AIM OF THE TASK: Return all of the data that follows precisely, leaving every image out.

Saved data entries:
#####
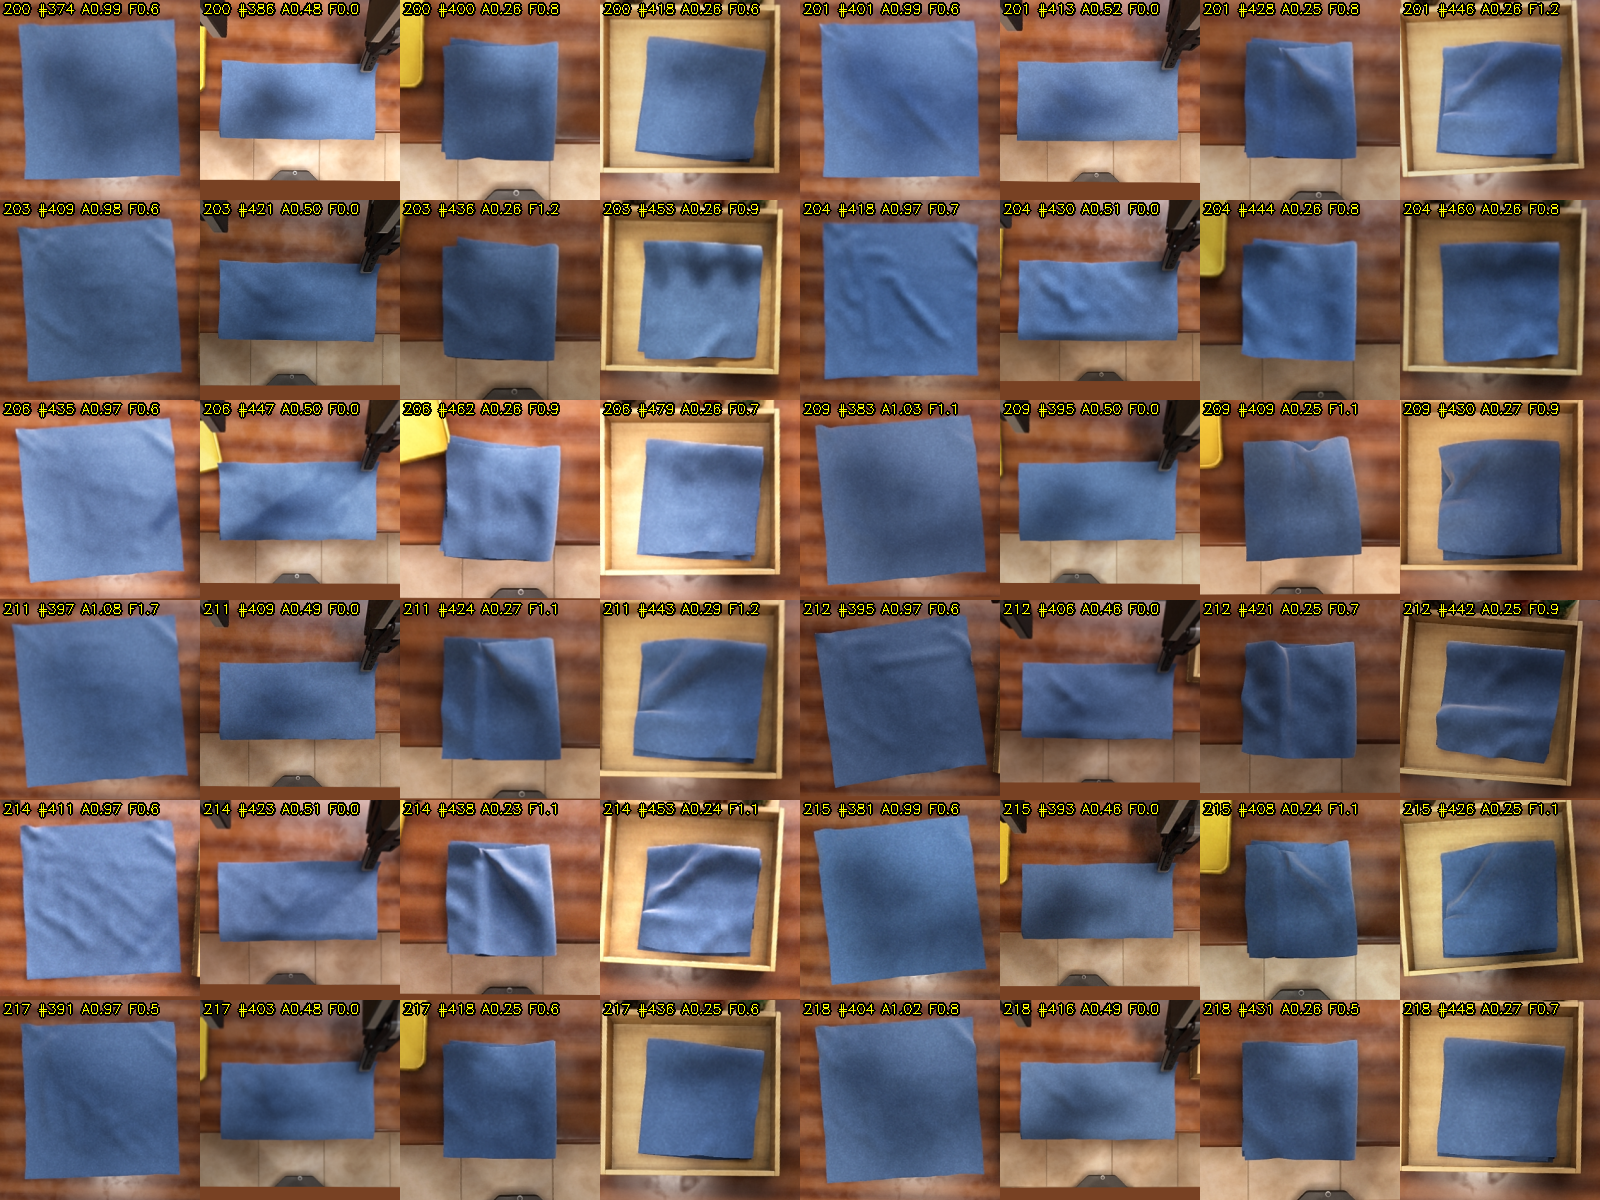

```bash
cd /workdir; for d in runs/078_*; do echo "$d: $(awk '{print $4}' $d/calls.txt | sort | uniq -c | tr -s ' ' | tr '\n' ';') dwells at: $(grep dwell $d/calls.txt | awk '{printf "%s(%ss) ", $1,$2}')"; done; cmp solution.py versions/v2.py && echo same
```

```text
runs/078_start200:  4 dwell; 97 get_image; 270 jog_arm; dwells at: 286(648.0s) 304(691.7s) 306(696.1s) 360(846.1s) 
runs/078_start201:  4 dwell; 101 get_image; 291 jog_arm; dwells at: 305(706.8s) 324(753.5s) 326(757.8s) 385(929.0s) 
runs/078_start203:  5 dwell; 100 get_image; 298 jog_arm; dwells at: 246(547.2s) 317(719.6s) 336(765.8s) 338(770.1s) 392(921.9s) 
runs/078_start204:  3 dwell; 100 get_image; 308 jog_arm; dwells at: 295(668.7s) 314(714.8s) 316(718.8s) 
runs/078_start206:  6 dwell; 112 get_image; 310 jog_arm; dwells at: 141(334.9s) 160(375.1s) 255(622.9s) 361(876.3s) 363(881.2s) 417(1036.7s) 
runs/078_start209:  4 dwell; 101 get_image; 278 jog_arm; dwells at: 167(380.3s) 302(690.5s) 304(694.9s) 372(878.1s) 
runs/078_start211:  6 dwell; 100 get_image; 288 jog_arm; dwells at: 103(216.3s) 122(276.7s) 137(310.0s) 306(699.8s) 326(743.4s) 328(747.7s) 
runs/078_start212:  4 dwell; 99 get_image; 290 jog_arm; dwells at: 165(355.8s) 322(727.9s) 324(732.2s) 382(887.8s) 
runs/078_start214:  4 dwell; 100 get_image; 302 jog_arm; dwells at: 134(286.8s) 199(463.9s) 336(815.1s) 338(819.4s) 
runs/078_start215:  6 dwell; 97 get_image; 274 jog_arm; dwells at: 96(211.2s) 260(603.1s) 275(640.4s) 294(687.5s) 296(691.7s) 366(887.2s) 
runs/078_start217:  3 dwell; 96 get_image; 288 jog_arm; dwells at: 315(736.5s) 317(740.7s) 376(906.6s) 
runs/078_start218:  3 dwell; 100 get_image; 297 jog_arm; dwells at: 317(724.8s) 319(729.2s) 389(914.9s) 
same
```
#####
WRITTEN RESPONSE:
```bash
cd /workdir; for d in runs/078_*; do echo "$d: $(awk '{print $4}' $d/calls.txt | sort | uniq -c | tr -s ' ' | tr '\n' ';') dwells at: $(grep dwell $d/calls.txt | awk '{printf "%s(%ss) ", $1,$2}')"; done; cmp solution.py versions/v2.py && echo same
```

```text
runs/078_start200:  4 dwell; 97 get_image; 270 jog_arm; dwells at: 286(648.0s) 304(691.7s) 306(696.1s) 360(846.1s) 
runs/078_start201:  4 dwell; 101 get_image; 291 jog_arm; dwells at: 305(706.8s) 324(753.5s) 326(757.8s) 385(929.0s) 
runs/078_start203:  5 dwell; 100 get_image; 298 jog_arm; dwells at: 246(547.2s) 317(719.6s) 336(765.8s) 338(770.1s) 392(921.9s) 
runs/078_start204:  3 dwell; 100 get_image; 308 jog_arm; dwells at: 295(668.7s) 314(714.8s) 316(718.8s) 
runs/078_start206:  6 dwell; 112 get_image; 310 jog_arm; dwells at: 141(334.9s) 160(375.1s) 255(622.9s) 361(876.3s) 363(881.2s) 417(1036.7s) 
runs/078_start209:  4 dwell; 101 get_image; 278 jog_arm; dwells at: 167(380.3s) 302(690.5s) 304(694.9s) 372(878.1s) 
runs/078_start211:  6 dwell; 100 get_image; 288 jog_arm; dwells at: 103(216.3s) 122(276.7s) 137(310.0s) 306(699.8s) 326(743.4s) 328(747.7s) 
runs/078_start212:  4 dwell; 99 get_image; 290 jog_arm; dwells at: 165(355.8s) 322(727.9s) 324(732.2s) 382(887.8s) 
runs/078_start214:  4 dwell; 100 get_image; 302 jog_arm; dwells at: 134(286.8s) 199(463.9s) 336(815.1s) 338(819.4s) 
runs/078_start215:  6 dwell; 97 get_image; 274 jog_arm; dwells at: 96(211.2s) 260(603.1s) 275(640.4s) 294(687.5s) 296(691.7s) 366(887.2s) 
runs/078_start217:  3 dwell; 96 get_image; 288 jog_arm; dwells at: 315(736.5s) 317(740.7s) 376(906.6s) 
runs/078_start218:  3 dwell; 100 get_image; 297 jog_arm; dwells at: 317(724.8s) 319(729.2s) 389(914.9s) 
same
```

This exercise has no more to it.